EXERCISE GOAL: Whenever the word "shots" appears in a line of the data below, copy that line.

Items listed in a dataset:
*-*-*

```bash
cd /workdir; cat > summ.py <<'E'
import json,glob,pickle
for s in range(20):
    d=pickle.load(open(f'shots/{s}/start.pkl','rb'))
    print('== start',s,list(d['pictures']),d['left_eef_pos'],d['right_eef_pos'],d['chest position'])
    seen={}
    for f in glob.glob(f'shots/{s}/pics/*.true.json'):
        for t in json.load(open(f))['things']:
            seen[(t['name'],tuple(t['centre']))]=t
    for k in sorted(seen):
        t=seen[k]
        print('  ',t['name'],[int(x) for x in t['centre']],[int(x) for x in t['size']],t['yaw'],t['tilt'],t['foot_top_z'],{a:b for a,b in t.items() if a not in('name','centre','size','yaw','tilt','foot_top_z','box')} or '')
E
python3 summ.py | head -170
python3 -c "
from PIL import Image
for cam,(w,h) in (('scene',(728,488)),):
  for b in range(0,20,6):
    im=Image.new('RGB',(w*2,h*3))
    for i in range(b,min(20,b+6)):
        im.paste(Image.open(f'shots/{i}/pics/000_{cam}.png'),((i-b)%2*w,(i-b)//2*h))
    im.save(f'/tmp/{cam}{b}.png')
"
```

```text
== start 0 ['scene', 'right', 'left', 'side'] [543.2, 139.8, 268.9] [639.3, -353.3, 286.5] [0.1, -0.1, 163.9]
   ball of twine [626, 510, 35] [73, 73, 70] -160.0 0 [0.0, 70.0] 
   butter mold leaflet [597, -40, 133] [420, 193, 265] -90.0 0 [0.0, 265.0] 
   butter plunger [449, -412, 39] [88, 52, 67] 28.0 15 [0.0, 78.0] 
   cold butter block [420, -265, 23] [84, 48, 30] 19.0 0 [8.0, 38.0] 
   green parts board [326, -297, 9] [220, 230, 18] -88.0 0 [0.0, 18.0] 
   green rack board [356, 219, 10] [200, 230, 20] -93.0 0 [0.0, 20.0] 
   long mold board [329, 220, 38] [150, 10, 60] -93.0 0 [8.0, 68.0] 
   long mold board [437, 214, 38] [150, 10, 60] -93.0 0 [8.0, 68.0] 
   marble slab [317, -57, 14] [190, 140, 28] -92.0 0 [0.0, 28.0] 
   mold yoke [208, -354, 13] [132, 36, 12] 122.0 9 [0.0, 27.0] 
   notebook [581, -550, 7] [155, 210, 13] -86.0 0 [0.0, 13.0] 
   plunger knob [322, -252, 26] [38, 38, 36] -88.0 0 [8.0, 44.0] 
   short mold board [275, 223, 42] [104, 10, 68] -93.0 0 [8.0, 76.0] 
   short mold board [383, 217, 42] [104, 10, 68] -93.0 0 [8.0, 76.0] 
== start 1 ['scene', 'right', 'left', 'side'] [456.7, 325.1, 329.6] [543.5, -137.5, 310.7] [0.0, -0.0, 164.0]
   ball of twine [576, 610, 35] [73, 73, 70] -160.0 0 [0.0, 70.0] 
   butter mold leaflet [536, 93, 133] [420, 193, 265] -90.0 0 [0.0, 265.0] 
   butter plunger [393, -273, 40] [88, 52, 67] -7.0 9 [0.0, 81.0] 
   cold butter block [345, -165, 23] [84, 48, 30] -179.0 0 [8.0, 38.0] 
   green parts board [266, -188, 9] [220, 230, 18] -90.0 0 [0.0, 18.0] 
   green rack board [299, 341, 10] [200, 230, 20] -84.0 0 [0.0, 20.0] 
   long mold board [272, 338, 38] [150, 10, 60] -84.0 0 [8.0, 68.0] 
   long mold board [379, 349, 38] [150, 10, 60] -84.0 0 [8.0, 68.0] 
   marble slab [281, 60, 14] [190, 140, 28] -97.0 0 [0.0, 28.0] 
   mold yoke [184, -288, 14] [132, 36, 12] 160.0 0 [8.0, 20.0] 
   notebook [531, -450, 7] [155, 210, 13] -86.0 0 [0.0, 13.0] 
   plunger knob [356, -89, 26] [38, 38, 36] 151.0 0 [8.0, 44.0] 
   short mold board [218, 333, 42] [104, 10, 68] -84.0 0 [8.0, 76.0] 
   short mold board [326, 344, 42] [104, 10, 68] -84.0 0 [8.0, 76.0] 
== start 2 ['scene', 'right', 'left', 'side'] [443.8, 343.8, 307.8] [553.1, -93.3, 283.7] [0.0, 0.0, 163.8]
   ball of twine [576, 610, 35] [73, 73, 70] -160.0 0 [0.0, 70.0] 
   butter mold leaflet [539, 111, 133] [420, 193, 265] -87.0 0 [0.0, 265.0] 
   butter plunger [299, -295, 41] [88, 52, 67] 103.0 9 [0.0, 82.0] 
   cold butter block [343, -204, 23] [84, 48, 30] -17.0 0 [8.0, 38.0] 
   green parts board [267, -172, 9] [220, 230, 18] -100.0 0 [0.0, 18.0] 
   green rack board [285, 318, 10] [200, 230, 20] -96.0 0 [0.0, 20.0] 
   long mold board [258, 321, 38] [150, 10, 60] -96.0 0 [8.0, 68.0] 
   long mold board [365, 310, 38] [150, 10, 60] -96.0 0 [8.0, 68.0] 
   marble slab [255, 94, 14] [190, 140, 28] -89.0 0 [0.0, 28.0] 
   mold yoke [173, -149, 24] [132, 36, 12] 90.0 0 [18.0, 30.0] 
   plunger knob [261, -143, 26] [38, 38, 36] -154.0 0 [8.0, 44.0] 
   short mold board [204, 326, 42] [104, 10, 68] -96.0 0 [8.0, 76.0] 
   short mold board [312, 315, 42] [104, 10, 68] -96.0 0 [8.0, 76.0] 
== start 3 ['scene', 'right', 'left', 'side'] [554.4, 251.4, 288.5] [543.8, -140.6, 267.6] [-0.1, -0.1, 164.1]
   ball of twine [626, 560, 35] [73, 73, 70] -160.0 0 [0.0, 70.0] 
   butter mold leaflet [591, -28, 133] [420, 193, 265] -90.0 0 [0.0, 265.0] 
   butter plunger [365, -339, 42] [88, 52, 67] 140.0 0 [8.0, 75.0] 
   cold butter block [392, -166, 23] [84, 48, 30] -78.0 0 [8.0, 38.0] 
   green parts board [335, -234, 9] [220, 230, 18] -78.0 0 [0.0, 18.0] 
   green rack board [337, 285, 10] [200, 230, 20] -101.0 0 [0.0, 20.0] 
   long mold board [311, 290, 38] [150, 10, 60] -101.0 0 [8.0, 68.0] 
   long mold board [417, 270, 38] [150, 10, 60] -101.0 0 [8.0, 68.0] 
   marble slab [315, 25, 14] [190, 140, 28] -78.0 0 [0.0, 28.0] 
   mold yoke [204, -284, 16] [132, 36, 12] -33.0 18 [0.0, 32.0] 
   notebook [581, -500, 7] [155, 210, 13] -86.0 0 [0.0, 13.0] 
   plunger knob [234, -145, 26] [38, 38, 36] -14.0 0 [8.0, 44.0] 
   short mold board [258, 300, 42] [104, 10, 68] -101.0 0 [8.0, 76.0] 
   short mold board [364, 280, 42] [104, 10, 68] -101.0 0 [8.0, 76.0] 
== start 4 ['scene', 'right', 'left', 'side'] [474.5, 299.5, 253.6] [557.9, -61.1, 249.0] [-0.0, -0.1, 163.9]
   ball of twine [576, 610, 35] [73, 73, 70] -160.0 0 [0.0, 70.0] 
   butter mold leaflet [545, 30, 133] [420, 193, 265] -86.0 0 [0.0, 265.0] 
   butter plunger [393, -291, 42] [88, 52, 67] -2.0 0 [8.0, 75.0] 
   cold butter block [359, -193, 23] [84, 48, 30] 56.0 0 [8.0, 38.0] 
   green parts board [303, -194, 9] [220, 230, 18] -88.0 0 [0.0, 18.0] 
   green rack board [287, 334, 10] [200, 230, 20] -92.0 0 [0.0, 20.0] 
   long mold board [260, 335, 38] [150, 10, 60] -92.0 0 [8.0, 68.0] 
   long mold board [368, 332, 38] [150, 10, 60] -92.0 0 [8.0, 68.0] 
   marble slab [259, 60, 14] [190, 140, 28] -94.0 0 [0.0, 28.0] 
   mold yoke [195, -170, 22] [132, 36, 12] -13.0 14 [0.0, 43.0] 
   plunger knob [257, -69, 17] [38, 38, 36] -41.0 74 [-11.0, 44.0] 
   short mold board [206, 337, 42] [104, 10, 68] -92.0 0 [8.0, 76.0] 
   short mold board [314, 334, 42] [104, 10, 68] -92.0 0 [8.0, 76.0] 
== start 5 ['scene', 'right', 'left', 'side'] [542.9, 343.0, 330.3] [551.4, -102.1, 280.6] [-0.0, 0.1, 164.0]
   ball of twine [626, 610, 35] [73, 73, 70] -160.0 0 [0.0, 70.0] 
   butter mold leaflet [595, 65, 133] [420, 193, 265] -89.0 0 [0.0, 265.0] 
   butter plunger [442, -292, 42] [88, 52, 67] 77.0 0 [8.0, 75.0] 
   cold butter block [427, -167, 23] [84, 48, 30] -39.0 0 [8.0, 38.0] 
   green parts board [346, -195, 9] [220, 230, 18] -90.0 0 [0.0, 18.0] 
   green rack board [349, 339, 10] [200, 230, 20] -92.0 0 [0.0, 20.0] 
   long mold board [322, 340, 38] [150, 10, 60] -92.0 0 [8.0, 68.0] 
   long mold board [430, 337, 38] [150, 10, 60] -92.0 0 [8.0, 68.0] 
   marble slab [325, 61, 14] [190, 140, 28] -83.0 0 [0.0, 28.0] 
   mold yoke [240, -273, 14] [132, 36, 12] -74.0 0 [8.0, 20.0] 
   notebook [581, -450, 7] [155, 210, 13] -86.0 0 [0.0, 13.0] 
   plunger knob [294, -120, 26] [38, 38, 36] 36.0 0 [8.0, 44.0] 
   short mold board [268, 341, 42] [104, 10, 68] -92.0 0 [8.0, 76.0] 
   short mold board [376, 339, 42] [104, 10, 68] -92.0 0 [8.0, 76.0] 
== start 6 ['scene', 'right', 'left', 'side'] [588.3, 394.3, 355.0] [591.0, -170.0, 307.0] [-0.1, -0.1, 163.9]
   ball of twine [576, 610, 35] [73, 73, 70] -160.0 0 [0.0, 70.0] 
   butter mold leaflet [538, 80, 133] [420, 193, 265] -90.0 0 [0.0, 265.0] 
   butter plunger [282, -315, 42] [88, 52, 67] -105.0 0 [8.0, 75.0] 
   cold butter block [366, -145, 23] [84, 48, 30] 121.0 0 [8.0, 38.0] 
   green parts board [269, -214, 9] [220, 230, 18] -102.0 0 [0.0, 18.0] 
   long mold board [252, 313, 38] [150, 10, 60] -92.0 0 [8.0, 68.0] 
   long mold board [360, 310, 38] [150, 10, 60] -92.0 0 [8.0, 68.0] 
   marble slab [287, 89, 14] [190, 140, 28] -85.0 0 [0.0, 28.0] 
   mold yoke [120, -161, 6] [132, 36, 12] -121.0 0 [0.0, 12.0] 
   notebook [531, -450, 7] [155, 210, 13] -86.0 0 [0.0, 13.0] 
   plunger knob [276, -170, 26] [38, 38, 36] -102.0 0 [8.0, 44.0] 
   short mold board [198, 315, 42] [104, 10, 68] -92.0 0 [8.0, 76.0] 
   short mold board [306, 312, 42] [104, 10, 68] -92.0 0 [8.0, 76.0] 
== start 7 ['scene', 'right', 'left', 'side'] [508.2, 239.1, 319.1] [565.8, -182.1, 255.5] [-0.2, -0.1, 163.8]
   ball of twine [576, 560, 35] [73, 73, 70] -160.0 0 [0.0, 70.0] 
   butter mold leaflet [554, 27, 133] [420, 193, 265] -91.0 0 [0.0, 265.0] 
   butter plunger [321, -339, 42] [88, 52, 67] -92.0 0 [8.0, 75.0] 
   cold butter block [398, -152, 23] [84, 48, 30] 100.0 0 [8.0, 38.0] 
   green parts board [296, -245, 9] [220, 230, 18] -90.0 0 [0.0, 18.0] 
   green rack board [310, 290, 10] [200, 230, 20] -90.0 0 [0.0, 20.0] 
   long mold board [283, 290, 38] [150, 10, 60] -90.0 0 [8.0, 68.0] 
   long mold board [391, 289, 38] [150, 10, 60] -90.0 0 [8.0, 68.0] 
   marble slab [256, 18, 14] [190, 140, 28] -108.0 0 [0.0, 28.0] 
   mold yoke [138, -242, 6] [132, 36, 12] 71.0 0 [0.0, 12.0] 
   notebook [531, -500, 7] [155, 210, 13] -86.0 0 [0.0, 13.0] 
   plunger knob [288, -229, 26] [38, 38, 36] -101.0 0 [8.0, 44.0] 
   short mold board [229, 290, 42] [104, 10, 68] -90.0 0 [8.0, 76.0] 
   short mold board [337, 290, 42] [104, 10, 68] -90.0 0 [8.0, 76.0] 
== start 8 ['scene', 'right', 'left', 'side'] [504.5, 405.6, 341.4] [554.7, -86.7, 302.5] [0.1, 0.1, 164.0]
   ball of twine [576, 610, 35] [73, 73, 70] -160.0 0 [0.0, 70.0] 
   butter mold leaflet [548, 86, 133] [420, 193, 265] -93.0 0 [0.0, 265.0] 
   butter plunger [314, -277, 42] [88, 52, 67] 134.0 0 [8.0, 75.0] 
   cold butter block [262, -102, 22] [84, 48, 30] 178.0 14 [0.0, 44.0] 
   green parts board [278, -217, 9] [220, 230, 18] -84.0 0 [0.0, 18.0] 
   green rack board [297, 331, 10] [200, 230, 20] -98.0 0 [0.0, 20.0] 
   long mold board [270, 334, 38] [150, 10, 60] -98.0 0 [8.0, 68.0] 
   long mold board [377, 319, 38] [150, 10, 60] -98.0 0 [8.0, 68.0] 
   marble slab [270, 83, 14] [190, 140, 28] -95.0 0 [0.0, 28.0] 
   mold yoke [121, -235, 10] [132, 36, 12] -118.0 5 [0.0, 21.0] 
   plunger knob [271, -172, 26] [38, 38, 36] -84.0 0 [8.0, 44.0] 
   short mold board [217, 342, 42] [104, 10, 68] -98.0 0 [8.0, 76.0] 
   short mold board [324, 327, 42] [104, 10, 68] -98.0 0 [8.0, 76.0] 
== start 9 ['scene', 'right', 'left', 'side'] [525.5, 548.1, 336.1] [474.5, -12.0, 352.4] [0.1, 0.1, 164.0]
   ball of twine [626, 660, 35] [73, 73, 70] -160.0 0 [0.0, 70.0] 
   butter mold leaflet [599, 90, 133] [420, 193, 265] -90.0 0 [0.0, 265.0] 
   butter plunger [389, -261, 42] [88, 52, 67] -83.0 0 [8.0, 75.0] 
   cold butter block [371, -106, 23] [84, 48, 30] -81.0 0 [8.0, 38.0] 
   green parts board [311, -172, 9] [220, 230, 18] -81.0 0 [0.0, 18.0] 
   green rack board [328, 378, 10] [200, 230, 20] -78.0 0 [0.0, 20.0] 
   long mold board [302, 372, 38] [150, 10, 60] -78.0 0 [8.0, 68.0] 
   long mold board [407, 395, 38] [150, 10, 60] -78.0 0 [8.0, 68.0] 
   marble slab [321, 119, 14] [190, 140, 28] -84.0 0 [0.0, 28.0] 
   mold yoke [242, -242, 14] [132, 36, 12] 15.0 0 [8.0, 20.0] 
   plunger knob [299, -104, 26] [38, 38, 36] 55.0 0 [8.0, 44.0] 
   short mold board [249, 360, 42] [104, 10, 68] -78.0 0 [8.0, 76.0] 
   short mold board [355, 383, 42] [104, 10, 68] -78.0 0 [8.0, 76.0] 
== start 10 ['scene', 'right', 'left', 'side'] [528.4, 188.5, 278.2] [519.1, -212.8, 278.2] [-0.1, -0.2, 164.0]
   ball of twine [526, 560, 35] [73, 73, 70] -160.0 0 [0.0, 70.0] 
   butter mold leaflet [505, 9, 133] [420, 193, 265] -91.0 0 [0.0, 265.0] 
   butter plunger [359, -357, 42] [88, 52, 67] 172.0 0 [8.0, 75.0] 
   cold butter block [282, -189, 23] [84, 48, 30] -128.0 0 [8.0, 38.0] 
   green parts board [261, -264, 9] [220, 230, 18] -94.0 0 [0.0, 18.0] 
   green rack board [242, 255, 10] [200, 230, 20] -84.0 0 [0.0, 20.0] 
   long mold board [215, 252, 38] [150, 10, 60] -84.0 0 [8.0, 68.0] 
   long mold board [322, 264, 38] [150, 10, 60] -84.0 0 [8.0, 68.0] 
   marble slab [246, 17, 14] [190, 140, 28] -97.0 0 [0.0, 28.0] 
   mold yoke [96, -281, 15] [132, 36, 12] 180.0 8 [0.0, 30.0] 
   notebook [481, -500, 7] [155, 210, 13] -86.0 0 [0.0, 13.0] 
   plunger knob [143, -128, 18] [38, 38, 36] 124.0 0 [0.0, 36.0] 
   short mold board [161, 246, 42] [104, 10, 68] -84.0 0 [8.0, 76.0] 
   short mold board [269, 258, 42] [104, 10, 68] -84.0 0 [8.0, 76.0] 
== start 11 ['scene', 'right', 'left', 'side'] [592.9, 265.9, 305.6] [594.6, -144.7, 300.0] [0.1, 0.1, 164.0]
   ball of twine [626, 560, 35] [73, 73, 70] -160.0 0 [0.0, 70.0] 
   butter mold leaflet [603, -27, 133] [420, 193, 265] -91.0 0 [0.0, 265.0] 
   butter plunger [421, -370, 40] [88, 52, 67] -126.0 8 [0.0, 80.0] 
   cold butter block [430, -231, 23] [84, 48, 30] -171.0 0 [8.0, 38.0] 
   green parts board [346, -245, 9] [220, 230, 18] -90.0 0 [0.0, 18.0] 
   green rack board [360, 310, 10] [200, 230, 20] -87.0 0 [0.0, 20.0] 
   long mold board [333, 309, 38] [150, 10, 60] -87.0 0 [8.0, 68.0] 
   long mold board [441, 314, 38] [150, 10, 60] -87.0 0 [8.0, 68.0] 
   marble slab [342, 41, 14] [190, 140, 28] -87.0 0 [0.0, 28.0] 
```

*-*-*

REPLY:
    d=pickle.load(open(f'shots/{s}/start.pkl','rb'))
    for f in glob.glob(f'shots/{s}/pics/*.true.json'):
        im.paste(Image.open(f'shots/{i}/pics/000_{cam}.png'),((i-b)%2*w,(i-b)//2*h))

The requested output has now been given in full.